Over the past several years, Boston and her colleagues have been tracking invasive goldfish in Hamilton Harbour, which is on the western tip of Lake Ontario, about 35 miles southwest of Toronto. The bay has been decimated by industrial and urban development as well as by invasive species — making it among the most environmentally degraded areas of the Great Lakes.
Their study, published in November in the Journal of Great Lakes Research, could help pinpoint goldfish populations for culling, said Boston, who is the lead author. “We found out where they are before they start spawning,” she said. “That's a good opportunity to get rid of them.”
The fast-growing female goldfish, Boston noted, can also reproduce several times in one season. “They have the resources,” she added, “and they can take advantage of them.”

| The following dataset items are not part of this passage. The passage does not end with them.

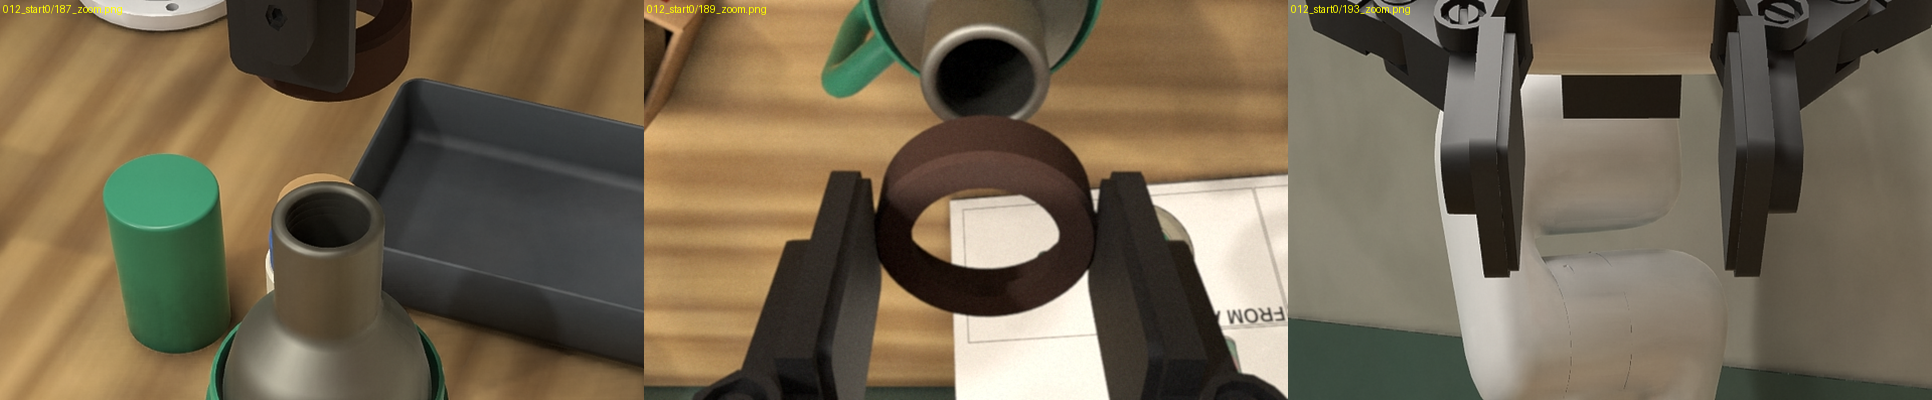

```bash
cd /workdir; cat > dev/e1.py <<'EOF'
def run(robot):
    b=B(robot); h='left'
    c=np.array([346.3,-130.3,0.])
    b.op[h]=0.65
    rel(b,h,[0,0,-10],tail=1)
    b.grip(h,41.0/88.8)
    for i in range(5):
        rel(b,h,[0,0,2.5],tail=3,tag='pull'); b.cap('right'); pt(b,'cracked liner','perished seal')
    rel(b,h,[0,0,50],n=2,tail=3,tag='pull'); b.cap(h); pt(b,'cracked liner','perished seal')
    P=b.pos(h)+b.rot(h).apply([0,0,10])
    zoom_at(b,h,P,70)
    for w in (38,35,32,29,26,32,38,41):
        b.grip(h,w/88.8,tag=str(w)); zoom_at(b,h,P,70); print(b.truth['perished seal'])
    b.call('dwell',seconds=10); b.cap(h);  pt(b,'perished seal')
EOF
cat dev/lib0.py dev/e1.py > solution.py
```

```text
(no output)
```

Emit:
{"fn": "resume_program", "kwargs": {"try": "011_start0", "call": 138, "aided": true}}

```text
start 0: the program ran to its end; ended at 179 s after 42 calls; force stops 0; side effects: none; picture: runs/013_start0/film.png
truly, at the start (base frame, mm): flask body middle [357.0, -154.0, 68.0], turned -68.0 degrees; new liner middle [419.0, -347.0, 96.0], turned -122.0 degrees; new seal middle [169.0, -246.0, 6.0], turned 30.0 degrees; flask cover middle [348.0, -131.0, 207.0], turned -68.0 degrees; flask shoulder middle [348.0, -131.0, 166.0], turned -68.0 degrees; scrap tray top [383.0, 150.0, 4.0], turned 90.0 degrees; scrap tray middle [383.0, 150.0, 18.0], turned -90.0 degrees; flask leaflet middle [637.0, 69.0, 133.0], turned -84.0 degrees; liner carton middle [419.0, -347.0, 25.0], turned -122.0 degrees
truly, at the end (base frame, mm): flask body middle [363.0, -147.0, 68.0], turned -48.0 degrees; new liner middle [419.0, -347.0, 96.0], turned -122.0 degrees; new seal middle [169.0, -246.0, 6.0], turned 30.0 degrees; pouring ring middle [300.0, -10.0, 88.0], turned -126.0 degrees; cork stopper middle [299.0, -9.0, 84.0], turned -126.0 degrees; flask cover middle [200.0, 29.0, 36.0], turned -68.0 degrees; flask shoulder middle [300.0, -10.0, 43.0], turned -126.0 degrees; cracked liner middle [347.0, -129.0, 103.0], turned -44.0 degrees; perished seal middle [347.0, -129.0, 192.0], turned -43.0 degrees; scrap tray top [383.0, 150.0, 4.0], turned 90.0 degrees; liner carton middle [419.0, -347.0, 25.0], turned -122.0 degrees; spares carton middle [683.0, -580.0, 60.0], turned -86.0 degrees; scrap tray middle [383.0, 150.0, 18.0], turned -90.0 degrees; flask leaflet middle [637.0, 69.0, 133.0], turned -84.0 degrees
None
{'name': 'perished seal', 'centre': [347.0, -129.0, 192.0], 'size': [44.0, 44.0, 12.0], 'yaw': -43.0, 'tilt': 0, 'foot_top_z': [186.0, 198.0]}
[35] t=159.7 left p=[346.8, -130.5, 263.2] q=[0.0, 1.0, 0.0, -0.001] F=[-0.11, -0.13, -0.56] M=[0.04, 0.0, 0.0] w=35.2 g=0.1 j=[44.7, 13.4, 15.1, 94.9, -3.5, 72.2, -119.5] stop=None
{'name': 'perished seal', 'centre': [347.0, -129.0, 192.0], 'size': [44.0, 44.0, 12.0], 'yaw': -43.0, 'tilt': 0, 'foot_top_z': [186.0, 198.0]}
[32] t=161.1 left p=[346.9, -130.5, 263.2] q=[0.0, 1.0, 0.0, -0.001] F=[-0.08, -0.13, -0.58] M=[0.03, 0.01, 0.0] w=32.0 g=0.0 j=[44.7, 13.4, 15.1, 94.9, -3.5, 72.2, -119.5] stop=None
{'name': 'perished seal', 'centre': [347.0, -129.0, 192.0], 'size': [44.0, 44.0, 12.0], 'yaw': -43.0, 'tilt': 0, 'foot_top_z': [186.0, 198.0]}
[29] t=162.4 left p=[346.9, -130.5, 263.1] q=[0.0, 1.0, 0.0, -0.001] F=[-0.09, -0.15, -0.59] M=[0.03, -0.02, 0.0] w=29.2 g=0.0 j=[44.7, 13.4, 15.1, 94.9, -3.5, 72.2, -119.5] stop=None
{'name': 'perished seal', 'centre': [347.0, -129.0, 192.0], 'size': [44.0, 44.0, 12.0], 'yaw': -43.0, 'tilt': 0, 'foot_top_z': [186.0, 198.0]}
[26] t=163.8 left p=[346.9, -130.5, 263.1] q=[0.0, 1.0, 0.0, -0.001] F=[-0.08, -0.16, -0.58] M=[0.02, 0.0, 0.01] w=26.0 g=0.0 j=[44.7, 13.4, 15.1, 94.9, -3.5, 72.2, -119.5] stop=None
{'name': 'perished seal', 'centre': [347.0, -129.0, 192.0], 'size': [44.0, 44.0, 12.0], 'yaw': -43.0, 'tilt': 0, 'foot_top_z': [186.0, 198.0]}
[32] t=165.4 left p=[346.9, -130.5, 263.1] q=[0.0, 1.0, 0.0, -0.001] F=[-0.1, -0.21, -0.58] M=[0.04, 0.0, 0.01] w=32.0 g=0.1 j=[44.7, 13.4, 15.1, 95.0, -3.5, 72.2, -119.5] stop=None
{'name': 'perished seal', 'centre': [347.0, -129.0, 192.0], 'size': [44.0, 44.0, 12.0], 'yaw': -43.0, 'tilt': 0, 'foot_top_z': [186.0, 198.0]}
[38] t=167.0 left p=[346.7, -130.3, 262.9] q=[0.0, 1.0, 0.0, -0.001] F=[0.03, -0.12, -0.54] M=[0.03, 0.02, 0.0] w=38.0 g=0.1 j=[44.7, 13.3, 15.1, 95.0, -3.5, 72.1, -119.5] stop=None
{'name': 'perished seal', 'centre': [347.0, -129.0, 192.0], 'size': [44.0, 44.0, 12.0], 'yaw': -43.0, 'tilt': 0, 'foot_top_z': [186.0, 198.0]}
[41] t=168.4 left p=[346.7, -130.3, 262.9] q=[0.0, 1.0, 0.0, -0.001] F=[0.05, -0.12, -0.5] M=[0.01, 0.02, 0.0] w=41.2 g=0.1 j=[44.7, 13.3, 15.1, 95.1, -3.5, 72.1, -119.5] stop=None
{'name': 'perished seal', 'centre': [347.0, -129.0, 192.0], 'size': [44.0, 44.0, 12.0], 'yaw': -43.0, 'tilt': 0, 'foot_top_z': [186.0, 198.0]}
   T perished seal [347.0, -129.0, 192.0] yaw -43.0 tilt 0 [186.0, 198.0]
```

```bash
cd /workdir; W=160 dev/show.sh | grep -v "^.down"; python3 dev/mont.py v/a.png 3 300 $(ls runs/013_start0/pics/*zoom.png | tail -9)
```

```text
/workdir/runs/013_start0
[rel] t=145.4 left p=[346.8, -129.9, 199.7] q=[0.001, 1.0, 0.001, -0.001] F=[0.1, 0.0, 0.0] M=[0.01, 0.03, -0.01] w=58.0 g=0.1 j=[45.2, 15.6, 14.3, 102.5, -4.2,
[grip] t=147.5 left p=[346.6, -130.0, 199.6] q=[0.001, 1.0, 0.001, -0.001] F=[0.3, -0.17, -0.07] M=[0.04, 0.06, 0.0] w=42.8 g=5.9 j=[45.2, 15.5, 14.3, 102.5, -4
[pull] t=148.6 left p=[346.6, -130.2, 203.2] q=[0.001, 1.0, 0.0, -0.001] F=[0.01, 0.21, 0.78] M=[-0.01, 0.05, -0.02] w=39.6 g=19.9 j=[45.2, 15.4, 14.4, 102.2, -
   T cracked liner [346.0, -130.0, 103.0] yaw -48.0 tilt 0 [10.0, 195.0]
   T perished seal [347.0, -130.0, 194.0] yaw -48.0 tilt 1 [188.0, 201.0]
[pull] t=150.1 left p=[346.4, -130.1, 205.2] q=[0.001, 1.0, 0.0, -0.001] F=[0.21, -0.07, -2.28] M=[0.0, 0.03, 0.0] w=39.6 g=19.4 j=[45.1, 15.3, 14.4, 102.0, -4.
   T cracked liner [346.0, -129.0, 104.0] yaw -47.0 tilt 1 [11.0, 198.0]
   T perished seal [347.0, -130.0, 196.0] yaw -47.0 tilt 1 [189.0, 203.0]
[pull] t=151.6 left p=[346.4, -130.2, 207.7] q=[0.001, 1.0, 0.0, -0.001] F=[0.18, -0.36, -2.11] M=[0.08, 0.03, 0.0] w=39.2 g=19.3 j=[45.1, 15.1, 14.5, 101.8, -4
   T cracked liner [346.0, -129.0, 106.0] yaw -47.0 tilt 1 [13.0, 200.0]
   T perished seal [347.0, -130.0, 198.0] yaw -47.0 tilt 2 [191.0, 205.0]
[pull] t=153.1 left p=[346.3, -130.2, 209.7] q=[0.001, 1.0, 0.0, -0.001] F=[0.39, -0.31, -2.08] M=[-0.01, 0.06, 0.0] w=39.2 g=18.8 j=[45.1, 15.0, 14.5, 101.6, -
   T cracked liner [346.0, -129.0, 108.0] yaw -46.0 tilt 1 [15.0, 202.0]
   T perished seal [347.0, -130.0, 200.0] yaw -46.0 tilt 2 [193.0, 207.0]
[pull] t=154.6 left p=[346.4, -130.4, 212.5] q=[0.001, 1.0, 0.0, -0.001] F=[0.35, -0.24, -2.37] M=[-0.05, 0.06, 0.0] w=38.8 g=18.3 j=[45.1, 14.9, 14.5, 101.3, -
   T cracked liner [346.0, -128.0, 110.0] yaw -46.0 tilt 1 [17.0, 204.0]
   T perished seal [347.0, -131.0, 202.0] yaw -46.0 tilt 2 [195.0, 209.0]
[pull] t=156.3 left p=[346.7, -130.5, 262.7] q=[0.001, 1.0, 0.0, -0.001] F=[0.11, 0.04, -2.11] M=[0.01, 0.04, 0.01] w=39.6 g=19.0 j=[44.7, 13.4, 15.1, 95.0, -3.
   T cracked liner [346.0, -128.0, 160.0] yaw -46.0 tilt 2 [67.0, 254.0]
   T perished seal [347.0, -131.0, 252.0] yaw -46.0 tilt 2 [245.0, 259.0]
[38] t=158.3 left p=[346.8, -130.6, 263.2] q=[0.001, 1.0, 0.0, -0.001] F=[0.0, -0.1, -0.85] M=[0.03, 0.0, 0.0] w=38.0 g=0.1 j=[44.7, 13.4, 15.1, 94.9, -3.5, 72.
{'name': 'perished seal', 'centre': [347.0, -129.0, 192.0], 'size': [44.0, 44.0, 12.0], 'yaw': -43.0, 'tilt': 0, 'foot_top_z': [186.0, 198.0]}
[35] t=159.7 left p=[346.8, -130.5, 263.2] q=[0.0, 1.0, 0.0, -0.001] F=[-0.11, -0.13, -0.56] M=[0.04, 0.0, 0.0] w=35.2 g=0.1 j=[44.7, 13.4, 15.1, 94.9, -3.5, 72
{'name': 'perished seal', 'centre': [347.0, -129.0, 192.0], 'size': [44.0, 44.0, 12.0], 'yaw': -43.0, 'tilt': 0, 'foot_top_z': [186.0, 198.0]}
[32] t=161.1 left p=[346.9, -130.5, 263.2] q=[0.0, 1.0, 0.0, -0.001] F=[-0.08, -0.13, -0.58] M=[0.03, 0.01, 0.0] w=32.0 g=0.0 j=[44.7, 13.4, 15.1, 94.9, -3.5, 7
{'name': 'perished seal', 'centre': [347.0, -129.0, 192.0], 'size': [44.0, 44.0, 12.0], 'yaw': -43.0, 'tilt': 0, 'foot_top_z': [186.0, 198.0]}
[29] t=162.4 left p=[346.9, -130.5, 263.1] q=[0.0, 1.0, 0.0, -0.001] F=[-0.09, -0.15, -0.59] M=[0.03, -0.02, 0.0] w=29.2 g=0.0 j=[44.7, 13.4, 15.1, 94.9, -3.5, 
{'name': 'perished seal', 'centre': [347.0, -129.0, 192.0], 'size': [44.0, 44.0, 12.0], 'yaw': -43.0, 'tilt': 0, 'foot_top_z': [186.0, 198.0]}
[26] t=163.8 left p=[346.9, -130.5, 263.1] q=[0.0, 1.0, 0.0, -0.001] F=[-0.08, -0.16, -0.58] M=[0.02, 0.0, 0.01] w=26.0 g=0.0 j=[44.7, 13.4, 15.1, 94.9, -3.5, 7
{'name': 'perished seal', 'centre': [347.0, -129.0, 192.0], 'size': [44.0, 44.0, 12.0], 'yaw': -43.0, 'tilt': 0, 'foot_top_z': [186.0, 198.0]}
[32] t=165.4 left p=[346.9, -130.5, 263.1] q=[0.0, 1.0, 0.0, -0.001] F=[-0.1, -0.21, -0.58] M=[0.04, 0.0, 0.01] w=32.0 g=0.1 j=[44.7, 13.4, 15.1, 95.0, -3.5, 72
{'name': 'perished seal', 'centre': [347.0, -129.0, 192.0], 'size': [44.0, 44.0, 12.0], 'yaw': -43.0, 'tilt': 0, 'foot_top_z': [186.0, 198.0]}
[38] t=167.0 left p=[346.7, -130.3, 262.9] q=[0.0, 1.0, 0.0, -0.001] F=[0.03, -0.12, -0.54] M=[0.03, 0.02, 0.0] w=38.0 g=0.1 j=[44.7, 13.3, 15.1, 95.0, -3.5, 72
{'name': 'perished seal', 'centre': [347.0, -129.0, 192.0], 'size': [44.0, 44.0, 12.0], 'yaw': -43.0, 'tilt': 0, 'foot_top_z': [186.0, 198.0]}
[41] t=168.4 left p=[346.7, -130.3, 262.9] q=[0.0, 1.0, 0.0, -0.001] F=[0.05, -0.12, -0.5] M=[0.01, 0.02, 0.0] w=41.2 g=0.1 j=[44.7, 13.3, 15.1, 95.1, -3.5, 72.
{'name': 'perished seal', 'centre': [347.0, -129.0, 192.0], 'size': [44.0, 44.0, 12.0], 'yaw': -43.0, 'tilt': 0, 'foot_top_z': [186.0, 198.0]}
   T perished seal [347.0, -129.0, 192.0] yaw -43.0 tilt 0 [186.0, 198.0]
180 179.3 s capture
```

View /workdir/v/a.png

Goldfish were first spotted in Hamilton Harbour in the 1960s, but largely died off in the 1970s because of industrial contamination. In the early 2000s, their population appeared to recover. Goldfish can tolerate a wide range of water temperatures, reach sexual maturation quickly, and can eat nearly anything, including algae, aquatic plants, eggs and invertebrates, Boston said.
Their football-shaped bodies can swell to a size that makes them too large a meal for predators — up to about 16 inches long. “A fish would have to have a really big mouth to eat it,” she said.
The feral goldfish are also destructive, uprooting and consuming plants that are home to native species. They help spawn harmful algal blooms by consuming the algae and expelling nutrients that promote its growth, Boston said, creating conditions that are intolerable to native fish.